D. Both the net present value method and the internal rate of return method consider the time value of money when they consider the present value of future cash flows. The payback method does not consider the time value of money.

5. An asset has a net present value of 0 when using a discount rate of 10%. Using a discount rate of 6% will most likely result in

a. a positive net present value
b. a negative net present value
c. zero, there is no change in cash flows
d. can’t determine, there is not enough information

A. A higher discount rate will give a lower net present value and a lower discount rate will give a higher net present value. When you are required to earn a higher rate, the excess return over and above the higher rate will be lower.

6. The discount rate that is used to determine net present value is also called

a. minimum required rate of return
b. the management hurdle rate
c. weighted average cost of capital
d. all of the above

D. The discount rate that is used to determine the net present value of future cash flows is referred to in the same context meaning the same thing as all of the other terms.
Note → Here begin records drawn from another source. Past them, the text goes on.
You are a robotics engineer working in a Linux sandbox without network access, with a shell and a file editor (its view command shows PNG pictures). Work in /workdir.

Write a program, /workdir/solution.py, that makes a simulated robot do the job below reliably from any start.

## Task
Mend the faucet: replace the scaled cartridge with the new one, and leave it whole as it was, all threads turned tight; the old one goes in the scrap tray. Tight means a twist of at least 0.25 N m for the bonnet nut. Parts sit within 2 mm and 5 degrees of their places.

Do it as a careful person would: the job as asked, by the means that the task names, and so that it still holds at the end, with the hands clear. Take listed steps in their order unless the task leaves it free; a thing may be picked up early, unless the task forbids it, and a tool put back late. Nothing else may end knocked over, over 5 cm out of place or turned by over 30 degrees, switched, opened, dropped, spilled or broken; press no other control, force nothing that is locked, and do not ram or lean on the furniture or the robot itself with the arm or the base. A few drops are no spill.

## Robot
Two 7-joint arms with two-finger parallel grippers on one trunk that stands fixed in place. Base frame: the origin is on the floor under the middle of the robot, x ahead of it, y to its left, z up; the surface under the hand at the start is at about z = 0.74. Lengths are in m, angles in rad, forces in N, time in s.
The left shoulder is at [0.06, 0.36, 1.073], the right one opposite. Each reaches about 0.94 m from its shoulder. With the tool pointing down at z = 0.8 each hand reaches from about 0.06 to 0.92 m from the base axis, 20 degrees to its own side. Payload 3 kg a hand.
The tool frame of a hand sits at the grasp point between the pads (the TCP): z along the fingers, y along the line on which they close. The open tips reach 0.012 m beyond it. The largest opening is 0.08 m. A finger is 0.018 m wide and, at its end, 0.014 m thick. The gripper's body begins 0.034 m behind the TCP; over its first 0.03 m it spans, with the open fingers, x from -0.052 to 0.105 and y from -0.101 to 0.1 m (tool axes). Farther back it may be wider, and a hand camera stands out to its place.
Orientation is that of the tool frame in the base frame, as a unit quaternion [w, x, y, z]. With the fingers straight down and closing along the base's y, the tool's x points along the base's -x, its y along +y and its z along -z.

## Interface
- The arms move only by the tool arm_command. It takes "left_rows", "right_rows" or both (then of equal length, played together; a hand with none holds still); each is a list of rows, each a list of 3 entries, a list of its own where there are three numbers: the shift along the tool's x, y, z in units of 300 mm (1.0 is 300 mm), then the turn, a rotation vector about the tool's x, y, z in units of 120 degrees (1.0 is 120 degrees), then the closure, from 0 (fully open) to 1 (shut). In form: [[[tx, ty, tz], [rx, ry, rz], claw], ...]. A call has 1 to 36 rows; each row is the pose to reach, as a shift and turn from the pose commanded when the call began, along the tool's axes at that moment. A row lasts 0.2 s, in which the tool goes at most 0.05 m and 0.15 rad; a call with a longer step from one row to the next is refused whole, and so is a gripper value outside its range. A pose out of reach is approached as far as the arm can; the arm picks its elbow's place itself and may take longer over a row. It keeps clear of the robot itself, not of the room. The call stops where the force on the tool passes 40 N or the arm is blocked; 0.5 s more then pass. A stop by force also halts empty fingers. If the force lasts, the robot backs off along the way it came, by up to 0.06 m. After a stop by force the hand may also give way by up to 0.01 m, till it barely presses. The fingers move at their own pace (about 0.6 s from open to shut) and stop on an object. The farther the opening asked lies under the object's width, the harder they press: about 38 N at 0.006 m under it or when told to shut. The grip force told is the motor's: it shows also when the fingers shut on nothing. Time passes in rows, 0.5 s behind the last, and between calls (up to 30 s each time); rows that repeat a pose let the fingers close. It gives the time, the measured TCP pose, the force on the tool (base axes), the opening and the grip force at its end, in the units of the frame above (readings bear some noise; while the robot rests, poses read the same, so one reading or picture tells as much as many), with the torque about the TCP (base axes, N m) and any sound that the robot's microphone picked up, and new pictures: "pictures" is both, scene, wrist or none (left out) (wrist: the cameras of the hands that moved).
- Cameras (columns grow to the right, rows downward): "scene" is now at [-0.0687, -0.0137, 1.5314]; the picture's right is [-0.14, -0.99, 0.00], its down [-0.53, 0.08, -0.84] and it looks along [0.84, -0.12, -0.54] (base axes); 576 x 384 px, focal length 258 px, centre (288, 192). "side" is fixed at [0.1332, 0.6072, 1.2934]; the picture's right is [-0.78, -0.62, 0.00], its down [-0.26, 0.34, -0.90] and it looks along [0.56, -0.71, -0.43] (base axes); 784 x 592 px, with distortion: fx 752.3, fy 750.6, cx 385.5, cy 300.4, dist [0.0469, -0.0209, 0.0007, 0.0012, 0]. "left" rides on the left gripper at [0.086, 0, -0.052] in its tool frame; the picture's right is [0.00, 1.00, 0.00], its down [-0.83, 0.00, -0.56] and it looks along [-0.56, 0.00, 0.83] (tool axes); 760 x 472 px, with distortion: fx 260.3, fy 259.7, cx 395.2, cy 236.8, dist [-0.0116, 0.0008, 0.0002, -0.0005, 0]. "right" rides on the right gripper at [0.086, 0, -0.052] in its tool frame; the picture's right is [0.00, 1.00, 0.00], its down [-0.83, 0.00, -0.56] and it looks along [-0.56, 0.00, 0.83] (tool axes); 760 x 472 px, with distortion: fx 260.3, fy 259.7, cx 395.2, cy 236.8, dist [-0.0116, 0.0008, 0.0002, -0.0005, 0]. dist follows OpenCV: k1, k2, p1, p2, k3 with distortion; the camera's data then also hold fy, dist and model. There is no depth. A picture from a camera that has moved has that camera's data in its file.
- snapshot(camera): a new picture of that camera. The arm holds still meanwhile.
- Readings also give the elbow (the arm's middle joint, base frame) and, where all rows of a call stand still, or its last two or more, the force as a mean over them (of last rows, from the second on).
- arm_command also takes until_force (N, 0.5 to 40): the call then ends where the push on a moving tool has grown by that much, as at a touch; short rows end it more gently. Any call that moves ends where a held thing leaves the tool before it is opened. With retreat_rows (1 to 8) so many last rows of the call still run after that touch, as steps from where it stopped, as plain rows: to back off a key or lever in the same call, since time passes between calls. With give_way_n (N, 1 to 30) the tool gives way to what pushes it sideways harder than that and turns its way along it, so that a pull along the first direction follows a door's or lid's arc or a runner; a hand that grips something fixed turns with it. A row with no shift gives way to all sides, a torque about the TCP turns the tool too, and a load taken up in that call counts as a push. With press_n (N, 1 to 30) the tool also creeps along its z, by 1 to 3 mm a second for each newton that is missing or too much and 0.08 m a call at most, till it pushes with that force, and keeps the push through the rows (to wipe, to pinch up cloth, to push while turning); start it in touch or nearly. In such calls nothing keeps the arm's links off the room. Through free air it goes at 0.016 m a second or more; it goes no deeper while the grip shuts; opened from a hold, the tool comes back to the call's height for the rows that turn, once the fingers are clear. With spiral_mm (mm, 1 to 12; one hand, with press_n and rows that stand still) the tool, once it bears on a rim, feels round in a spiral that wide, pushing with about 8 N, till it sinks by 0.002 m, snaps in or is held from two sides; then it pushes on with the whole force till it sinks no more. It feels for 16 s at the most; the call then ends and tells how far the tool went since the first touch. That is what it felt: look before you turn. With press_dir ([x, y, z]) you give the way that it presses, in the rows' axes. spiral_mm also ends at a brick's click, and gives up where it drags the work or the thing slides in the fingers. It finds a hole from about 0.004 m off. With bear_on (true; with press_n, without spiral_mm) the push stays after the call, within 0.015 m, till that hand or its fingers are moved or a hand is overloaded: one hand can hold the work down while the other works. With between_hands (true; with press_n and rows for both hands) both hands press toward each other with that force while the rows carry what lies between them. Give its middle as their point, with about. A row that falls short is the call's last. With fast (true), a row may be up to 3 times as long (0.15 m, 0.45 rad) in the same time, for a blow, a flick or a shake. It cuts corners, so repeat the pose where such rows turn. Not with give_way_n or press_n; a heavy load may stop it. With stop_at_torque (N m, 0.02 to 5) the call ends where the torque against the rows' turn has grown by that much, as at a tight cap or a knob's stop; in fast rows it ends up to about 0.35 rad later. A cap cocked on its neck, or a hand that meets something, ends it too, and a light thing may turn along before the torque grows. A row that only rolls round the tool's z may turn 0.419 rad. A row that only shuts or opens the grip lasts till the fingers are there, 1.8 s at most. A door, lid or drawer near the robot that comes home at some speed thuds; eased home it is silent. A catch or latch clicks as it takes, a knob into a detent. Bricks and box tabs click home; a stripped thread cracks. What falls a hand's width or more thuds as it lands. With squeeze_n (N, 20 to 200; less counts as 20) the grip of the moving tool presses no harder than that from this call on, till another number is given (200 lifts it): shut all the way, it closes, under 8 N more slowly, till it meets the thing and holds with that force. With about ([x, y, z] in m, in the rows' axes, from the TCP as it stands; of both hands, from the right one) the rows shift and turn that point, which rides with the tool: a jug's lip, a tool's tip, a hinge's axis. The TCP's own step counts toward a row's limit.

7. Management making a decision based on the payback period

a. recognize the time value of money
b. are only investing in the most profitable assets
c. are more concerned about liquidity
d. believe the accounting rate of return is a more accurate return

C. The payback period gives the amount of years it takes to get the cost of the investment returned. It is concerned with how fast cash will be received, which is called liquidity. Payback is not an indication of profitability. The accounting rate of return is concerned with income, which includes other non cash expenses.

8. An investment with a positive net present value has

a. an internal rate of return higher than the cost of capital
b. an internal rate of return lower than the discount rate
c. an acceptable payback period
d. an accounting rate of return that is acceptable

A. A positive net present value means that the investment is expected to return more than the required rate of return, which is also referred to as cost of capital or the discount rate. Net present value has nothing to do with payback period since payback period ignores the time value of money. Net present value uses only discounted cash flows and the accounting rate of return considers non cash expenses so the two are not comparable.

9. Making a capital investment decision requires

a. the company to ignore the cost of capital
b. can’t be done if the asset will not produce direct revenues
c. isn’t necessary if the company will use cash on hand
d. requires the company to forecast net cash flows

D. All capital investing decisions require forecasted cash flows. How the investment is actually financed or paid for is a separate decision. Some capital investments reduce costs and do not directly produce additional revenues. The cost of capital is a key consideration in capital investment decisions as this typically determines what the investment must return.

10. Which of the following is relevant when calculating net present value

a. depreciation expense
b. cash on hand available to invest in the asset
c. future cash inflows
d. future operating expenses

C. Net present value is the net present value of future cash flows. Depreciation is not a cash flow and is not considered. All operating expenses include depreciation which is not a cash flow. Cash on hand to invest is not relevant. Paying for the investment is a separate decision than determining if the investment should be made.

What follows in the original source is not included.